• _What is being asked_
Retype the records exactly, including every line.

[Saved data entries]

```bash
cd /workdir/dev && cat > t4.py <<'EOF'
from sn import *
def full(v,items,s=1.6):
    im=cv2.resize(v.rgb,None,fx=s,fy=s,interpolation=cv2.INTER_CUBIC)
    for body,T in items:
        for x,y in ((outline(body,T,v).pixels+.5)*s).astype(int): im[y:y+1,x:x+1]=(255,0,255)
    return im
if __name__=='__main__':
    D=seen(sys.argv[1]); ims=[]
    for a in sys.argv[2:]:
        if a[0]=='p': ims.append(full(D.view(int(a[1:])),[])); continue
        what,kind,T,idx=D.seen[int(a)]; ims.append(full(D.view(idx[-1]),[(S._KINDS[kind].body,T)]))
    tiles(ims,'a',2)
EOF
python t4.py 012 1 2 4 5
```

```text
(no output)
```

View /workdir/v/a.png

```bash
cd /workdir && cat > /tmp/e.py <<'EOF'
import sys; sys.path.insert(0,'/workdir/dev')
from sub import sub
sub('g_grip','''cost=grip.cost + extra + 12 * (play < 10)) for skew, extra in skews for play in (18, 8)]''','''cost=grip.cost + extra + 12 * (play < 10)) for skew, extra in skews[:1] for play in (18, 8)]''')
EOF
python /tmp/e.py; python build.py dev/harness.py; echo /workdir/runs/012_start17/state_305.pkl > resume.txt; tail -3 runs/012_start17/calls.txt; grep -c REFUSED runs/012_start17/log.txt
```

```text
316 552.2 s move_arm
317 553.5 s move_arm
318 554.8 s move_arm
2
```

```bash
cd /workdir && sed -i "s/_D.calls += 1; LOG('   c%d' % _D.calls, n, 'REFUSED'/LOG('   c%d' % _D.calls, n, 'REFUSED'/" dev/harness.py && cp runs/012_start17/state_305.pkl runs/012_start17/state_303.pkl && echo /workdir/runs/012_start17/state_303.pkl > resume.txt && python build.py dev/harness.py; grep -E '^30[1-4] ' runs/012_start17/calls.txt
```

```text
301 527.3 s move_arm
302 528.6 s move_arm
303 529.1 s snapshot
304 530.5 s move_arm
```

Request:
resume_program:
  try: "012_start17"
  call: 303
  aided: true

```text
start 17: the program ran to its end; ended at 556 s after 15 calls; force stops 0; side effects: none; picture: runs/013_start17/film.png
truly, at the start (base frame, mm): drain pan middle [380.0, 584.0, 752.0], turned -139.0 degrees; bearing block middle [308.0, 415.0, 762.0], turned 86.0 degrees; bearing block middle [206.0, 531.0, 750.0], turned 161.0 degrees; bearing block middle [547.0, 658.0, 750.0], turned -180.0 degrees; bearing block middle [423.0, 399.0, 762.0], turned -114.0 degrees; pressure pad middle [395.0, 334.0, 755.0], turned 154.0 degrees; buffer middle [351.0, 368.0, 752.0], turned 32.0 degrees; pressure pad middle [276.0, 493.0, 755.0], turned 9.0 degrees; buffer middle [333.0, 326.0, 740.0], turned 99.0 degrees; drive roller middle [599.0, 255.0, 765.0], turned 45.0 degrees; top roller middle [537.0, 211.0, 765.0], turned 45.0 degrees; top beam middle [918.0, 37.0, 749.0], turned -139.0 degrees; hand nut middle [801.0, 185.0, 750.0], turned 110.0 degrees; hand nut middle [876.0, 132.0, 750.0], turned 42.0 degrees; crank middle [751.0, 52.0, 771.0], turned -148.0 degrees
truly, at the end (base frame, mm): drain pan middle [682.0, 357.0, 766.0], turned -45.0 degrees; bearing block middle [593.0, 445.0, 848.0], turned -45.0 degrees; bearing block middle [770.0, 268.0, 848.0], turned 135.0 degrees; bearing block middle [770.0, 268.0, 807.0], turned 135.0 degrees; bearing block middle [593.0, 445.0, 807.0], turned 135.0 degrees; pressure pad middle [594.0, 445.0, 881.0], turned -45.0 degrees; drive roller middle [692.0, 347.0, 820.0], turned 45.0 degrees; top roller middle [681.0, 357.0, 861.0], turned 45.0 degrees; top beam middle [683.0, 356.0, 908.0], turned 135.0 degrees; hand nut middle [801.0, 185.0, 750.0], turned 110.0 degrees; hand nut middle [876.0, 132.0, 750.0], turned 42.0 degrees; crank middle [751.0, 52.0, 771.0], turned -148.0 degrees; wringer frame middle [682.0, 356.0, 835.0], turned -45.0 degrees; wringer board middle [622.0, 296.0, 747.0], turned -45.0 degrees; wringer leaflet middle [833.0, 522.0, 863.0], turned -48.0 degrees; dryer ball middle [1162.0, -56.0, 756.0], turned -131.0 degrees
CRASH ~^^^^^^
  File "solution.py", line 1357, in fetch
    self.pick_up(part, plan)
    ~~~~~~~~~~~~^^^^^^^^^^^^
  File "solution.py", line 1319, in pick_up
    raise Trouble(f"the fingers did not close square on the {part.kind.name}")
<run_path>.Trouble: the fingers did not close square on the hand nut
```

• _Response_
```bash
cd /workdir/dev && cat > t4.py <<'EOF'
from sn import *
def full(v,items,s=1.6):
    im=cv2.resize(v.rgb,None,fx=s,fy=s,interpolation=cv2.INTER_CUBIC)
    for body,T in items:
        for x,y in ((outline(body,T,v).pixels+.5)*s).astype(int): im[y:y+1,x:x+1]=(255,0,255)
    return im
if __name__=='__main__':
    D=seen(sys.argv[1]); ims=[]
    for a in sys.argv[2:]:
        if a[0]=='p': ims.append(full(D.view(int(a[1:])),[])); continue
        what,kind,T,idx=D.seen[int(a)]; ims.append(full(D.view(idx[-1]),[(S._KINDS[kind].body,T)]))
    tiles(ims,'a',2)
EOF
python t4.py 012 1 2 4 5
```

```text
(no output)
```

View /workdir/v/a.png

```bash
cd /workdir && cat > /tmp/e.py <<'EOF'
import sys; sys.path.insert(0,'/workdir/dev')
from sub import sub
sub('g_grip','''cost=grip.cost + extra + 12 * (play < 10)) for skew, extra in skews for play in (18, 8)]''','''cost=grip.cost + extra + 12 * (play < 10)) for skew, extra in skews[:1] for play in (18, 8)]''')
EOF
python /tmp/e.py; python build.py dev/harness.py; echo /workdir/runs/012_start17/state_305.pkl > resume.txt; tail -3 runs/012_start17/calls.txt; grep -c REFUSED runs/012_start17/log.txt
```

```text
316 552.2 s move_arm
317 553.5 s move_arm
318 554.8 s move_arm
2
```

```bash
cd /workdir && sed -i "s/_D.calls += 1; LOG('   c%d' % _D.calls, n, 'REFUSED'/LOG('   c%d' % _D.calls, n, 'REFUSED'/" dev/harness.py && cp runs/012_start17/state_305.pkl runs/012_start17/state_303.pkl && echo /workdir/runs/012_start17/state_303.pkl > resume.txt && python build.py dev/harness.py; grep -E '^30[1-4] ' runs/012_start17/calls.txt
```

```text
301 527.3 s move_arm
302 528.6 s move_arm
303 529.1 s snapshot
304 530.5 s move_arm
```

Request:
resume_program:
  try: "012_start17"
  call: 303
  aided: true

```text
start 17: the program ran to its end; ended at 556 s after 15 calls; force stops 0; side effects: none; picture: runs/013_start17/film.png
truly, at the start (base frame, mm): drain pan middle [380.0, 584.0, 752.0], turned -139.0 degrees; bearing block middle [308.0, 415.0, 762.0], turned 86.0 degrees; bearing block middle [206.0, 531.0, 750.0], turned 161.0 degrees; bearing block middle [547.0, 658.0, 750.0], turned -180.0 degrees; bearing block middle [423.0, 399.0, 762.0], turned -114.0 degrees; pressure pad middle [395.0, 334.0, 755.0], turned 154.0 degrees; buffer middle [351.0, 368.0, 752.0], turned 32.0 degrees; pressure pad middle [276.0, 493.0, 755.0], turned 9.0 degrees; buffer middle [333.0, 326.0, 740.0], turned 99.0 degrees; drive roller middle [599.0, 255.0, 765.0], turned 45.0 degrees; top roller middle [537.0, 211.0, 765.0], turned 45.0 degrees; top beam middle [918.0, 37.0, 749.0], turned -139.0 degrees; hand nut middle [801.0, 185.0, 750.0], turned 110.0 degrees; hand nut middle [876.0, 132.0, 750.0], turned 42.0 degrees; crank middle [751.0, 52.0, 771.0], turned -148.0 degrees
truly, at the end (base frame, mm): drain pan middle [682.0, 357.0, 766.0], turned -45.0 degrees; bearing block middle [593.0, 445.0, 848.0], turned -45.0 degrees; bearing block middle [770.0, 268.0, 848.0], turned 135.0 degrees; bearing block middle [770.0, 268.0, 807.0], turned 135.0 degrees; bearing block middle [593.0, 445.0, 807.0], turned 135.0 degrees; pressure pad middle [594.0, 445.0, 881.0], turned -45.0 degrees; drive roller middle [692.0, 347.0, 820.0], turned 45.0 degrees; top roller middle [681.0, 357.0, 861.0], turned 45.0 degrees; top beam middle [683.0, 356.0, 908.0], turned 135.0 degrees; hand nut middle [801.0, 185.0, 750.0], turned 110.0 degrees; hand nut middle [876.0, 132.0, 750.0], turned 42.0 degrees; crank middle [751.0, 52.0, 771.0], turned -148.0 degrees; wringer frame middle [682.0, 356.0, 835.0], turned -45.0 degrees; wringer board middle [622.0, 296.0, 747.0], turned -45.0 degrees; wringer leaflet middle [833.0, 522.0, 863.0], turned -48.0 degrees; dryer ball middle [1162.0, -56.0, 756.0], turned -131.0 degrees
CRASH ~^^^^^^
  File "solution.py", line 1357, in fetch
    self.pick_up(part, plan)
    ~~~~~~~~~~~~^^^^^^^^^^^^
  File "solution.py", line 1319, in pick_up
    raise Trouble(f"the fingers did not close square on the {part.kind.name}")
<run_path>.Trouble: the fingers did not close square on the hand nut
```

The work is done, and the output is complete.